Le Gouvernement congolais passe à la vitesse supérieure contre la spoliation des biens de l’État à Kinshasa. Soixante-deux dossiers sont transmis à la justice, selon un communiqué du cabinet du ministre de la Justice daté du lundi 24 août. Il évoque un réseau présumé de faux-titres fonciers impliquant des officiers ministériels et des cadres de l’administration.
Le ministère de la Justice a saisi le Procureur général près la Cour de cassation pour ouvrir des poursuites contre les auteurs présumés de spoliation foncière. Soixante-deux dossiers sont sur la table. Ils concernent des parcelles et des immeubles appartenant à l’État, vendus ou cédés de manière frauduleuse.

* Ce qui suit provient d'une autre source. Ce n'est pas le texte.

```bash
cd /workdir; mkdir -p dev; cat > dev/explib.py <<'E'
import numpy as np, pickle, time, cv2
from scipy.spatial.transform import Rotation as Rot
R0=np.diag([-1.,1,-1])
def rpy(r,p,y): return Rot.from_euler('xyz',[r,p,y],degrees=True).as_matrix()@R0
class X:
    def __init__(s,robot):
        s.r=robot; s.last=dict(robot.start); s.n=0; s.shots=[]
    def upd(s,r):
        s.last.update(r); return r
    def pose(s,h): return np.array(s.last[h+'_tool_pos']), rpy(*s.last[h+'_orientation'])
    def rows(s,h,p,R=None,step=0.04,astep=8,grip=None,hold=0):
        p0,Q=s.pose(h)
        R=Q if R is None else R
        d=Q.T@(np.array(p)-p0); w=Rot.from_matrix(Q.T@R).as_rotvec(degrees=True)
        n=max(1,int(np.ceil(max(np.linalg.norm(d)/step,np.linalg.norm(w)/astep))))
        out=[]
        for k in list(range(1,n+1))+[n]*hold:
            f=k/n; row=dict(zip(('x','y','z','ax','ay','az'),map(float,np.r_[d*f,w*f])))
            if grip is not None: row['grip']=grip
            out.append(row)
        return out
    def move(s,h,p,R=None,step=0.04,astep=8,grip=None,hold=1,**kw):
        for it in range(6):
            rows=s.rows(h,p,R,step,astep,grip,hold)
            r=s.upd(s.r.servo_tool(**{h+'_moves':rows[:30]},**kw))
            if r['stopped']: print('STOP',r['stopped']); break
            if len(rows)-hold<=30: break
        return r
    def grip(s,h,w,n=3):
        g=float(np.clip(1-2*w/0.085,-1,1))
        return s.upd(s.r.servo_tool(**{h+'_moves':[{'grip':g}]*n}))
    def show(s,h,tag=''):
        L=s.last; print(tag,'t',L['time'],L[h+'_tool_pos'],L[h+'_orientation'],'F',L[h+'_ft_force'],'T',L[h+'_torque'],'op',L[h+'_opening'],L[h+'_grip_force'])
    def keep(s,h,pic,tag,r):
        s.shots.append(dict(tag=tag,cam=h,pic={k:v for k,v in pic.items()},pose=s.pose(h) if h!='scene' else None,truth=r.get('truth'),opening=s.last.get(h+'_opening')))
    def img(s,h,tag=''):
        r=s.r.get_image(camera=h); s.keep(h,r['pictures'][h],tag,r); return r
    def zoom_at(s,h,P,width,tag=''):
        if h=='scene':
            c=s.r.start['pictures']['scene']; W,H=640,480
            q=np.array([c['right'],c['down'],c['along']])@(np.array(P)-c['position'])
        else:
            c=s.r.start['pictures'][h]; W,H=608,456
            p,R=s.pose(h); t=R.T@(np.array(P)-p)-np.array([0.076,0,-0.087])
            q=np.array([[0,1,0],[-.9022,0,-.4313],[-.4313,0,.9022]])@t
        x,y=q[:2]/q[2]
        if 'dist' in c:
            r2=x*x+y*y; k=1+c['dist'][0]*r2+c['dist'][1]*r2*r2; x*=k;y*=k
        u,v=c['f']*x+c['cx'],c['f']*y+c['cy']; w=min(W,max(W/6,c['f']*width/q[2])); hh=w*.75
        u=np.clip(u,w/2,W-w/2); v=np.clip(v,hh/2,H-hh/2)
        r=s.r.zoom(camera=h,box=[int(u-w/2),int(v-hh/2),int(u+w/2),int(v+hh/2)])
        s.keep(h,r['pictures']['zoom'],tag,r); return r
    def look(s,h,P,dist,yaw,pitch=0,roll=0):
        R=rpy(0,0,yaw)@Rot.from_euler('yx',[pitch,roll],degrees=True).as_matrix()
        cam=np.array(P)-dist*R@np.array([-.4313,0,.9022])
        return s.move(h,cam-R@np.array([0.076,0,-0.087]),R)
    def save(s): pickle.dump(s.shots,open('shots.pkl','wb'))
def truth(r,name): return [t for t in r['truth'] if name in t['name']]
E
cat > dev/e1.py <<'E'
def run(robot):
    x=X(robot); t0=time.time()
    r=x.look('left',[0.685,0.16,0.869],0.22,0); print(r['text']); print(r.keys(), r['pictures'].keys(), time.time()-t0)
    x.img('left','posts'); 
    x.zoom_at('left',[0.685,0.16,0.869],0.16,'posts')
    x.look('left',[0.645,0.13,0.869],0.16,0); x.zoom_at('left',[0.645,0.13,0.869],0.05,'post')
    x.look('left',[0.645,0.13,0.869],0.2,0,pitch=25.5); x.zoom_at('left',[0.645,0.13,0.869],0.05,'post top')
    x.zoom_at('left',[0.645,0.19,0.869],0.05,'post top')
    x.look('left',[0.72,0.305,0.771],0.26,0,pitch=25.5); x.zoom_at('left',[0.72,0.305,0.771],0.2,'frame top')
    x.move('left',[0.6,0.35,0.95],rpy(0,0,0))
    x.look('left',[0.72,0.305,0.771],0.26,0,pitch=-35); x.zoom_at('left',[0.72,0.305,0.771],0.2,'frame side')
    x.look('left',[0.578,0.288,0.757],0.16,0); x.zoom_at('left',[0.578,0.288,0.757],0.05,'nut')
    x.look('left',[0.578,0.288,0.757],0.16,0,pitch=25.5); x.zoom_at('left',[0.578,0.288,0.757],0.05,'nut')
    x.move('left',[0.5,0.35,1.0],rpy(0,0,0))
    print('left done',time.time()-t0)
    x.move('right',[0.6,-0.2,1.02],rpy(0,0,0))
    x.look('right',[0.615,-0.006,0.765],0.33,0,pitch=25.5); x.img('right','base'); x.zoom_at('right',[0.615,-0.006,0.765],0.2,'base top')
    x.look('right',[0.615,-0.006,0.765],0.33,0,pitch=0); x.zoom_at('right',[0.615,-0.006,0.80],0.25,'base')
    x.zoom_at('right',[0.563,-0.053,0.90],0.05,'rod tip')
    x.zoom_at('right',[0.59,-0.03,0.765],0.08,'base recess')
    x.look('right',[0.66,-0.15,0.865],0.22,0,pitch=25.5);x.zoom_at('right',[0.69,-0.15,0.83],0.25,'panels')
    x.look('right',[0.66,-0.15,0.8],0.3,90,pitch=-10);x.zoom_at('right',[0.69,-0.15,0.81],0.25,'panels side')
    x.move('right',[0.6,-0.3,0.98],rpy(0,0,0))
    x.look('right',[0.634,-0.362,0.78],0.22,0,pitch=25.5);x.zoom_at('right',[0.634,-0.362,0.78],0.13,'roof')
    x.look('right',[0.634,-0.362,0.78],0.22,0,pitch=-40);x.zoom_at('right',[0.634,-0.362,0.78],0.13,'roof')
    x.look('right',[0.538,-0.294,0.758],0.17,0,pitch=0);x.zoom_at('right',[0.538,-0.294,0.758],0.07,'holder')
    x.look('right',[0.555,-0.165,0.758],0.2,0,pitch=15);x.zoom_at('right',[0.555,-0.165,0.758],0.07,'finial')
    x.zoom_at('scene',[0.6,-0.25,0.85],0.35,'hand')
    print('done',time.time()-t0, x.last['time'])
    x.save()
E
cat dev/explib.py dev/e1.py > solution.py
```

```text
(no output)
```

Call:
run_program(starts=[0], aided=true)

Selon les enquêtes du ministère de la Justice, un réseau baptisé « Folioman » est mis en cause.
À sa tête du groupe, figure un certain Kipasa Kitakya. Autour de lui se trouvent des avocats, des huissiers, des greffiers, mais aussi des responsables des Affaires foncières et du Cadastre. Tous sont accusés d’avoir fabriqué de faux titres de propriété et d’avoir escroqué aussi bien l’État que des particuliers.
Cette action fait suite à une première injonction donnée en octobre dernier à l’Auditeur général des FARDC.
Aujourd’hui, le Gouvernement dit vouloir récupérer le patrimoine public spolié.
Pour l’instant, selon des sources judiciaires, aucun suspect n’a encore été inquiété. Les prochaines semaines diront si cette volonté politique se traduira par des condamnations et par la restitution effective des biens spoliés.